Aminozuren met een vertakte keten zoals leucine, isoleucine en valine.

31
Q

Wat is een normale bloedsuikerspiegel?

A

4-6 mmol/L

32
Q

Hoe wordt de bloedsuikerspiegel normaal gehouden?

A
  • Door de omzetting van glycogeen in glucose en terug.

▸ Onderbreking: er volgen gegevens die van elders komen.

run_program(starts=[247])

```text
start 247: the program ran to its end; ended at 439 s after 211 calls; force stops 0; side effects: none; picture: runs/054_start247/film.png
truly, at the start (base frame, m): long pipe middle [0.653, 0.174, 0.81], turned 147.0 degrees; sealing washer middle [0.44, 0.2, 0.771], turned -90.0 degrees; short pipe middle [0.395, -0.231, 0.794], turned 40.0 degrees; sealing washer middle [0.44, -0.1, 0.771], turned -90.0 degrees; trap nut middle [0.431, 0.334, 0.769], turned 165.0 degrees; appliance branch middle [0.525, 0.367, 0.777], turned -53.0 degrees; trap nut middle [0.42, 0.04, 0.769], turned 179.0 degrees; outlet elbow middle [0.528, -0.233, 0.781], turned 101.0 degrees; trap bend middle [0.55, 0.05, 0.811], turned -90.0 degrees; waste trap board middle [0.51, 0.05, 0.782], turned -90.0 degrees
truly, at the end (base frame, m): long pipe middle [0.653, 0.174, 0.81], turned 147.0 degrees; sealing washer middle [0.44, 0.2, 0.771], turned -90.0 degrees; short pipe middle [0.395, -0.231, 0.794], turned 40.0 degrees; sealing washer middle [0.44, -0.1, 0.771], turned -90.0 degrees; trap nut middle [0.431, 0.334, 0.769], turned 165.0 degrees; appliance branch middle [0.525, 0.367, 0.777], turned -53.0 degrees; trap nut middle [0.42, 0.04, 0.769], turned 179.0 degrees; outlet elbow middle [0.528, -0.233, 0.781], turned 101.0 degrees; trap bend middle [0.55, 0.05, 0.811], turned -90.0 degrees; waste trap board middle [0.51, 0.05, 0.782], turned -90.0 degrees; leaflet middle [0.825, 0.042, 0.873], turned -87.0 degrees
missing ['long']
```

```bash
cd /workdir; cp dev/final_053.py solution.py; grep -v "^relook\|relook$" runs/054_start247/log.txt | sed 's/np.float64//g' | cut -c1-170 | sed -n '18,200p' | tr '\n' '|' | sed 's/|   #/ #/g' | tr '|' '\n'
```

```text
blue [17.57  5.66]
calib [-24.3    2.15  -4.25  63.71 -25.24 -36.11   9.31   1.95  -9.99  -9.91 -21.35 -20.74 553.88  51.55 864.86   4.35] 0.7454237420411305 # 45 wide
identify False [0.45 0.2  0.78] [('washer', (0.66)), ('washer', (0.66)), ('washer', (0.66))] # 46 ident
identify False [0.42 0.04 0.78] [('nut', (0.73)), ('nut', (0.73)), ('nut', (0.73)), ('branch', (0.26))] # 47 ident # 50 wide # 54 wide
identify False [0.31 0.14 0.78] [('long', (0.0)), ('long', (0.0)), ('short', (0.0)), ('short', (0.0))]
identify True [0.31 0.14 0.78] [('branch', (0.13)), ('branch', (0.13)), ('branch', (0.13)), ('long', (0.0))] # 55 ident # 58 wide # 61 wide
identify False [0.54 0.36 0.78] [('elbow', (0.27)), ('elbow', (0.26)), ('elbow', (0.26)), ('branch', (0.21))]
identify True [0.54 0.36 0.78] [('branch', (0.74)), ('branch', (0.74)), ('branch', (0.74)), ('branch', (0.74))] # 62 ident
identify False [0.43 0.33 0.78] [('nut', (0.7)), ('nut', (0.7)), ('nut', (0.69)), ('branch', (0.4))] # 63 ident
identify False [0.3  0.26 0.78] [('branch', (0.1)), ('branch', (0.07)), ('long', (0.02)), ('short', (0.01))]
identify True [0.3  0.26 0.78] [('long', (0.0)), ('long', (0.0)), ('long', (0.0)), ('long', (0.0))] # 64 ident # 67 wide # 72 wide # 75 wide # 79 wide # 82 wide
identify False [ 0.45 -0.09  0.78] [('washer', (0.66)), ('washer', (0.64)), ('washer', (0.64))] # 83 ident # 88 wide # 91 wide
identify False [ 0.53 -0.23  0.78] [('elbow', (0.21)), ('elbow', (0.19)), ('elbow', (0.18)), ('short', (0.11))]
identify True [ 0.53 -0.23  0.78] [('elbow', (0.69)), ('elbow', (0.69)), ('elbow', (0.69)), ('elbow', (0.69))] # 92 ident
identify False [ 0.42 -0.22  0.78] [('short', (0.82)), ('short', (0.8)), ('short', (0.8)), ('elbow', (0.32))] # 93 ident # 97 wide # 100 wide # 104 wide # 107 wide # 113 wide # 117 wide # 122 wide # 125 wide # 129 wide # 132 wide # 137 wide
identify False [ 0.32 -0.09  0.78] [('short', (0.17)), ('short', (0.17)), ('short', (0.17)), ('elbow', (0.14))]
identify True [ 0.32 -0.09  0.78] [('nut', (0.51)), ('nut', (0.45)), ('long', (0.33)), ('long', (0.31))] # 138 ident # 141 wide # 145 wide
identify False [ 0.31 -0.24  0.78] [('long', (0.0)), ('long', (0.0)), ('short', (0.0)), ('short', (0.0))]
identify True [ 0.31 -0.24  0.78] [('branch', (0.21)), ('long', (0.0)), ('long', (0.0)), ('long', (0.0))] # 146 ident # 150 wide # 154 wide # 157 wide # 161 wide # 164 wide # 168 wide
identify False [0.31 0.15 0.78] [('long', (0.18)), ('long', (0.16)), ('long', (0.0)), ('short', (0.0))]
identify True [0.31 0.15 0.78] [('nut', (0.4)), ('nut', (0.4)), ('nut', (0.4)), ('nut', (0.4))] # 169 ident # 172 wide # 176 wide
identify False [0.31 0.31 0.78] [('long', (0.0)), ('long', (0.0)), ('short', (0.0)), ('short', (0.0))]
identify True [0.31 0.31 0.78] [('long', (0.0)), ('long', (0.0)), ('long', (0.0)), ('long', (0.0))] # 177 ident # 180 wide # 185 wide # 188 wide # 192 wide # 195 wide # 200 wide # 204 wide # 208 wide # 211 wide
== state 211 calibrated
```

- Door de aanmaak van nieuw glucose uit aminozuren (gluconeogenese).

33
Q

Hoe heet de cyclus die lactaat terug voert naar de lever?

A

Cori-cyclus

34
Q

Wat gebeurt er met glucagon en insuline tijdens het vasten?

A
  • Insuline daalt

- Glucagon stijgt

35
Q

Door stimulatie van welke stoffen wordt HSL geconverteerd in het vetweefsel?

A

Door stimulatie van glucagon en adrenaline

36
Q

Hoe worden vrije vetzuren (omgezet in TG) terug gegeven aan het lichaam?

A
  • Via VLDL
  • Opgenomen in de citroenzuurcyclus en gebruikt voor de aanmaak van ATP
  • Omgezet in FFA-CoA > ketonlichamen in mitochondrien van de hepatocyt
37
Q

Waardoor verschuift de balans tussen eiwitsynthese en eiwitafbraak naar netto eiwit afbraak en de vrijmaking van aminozuren?

A

Door laag insuline en verhoging van cortisol en SH

38
Q

In welke vorm wordt een aminogroep getransporteerd naar de lever?

A

Als alanine of glutamine

39
Q

Wanneer is het C-skelet bruikbaar voor gluconeogenese/ketogenese?

A

Na verwijdering van de aminogroep door transaminering van glutamaat

40
Q

Hoe heten aminozuren die een netto synthese van oxaalacetaat of pyruvaat geven?

A

Glycogeen

41
Q

Hoe heten aminozuren die gemetaboliseerd worden?

A

Ketogeen

42
Q

Welke synthese is bij de gluconeogenese essentieel?

A

Synthese van ureum

43
Q

Door wat wordt de omzetting van glucose naar glucose-6P uitgevoerd?

A

Door glucokinase

44
Q

Kenmerken van glucokinase zijn?

A
  • Hoge Km voor glucose

- Wordt aangemaakt o.i.v. insuline

45
Q

Waardoor wordt leverglycogeen in de early refed state heel snel hersteld, ondanks dat er weinig glucose uit de bloedbaan kan worden opgenomen?

A

Door de gluconeogenese uit glycogeen en aminozuren zijn er hoge glucosespiegels in de lever, hierdoor kan er geen glucose worden opgenomen in de lever.

46
Q

Via welke transporter verloopt glucose opname in de spier- en vetcellen?

A

Via GLUT4, die aanwezig is in intracellulaire membraanblaasjes

47
Q

Door wat wordt glucose > glucose-6P omgezet?

A

Door hexokinase

48
Q

Kenmerken van hexokinase zijn?

A
  • Lage Km voor glucose

- Onafhankelijk van insuline

49
Q

Waardoor is glucose opname in de spier direct na de early refed state actief?

A

Omdat er sprake is van een hoge insulinespiegel na het eten

50
Q

Waarom loopt de verwerking in het lichaam van de uit de voedings verkregen vetzuren in early-refed state hetzelfde als in de well-fed state?

A

Omdat de weg naar het maken van chylomicronen om de vetzuren op te vangen al langer duurt. Tegen de tijd dat de vetzuren ingepakt zijn en de weefsel bereiken, zijn die al klaar om ze te verwerken.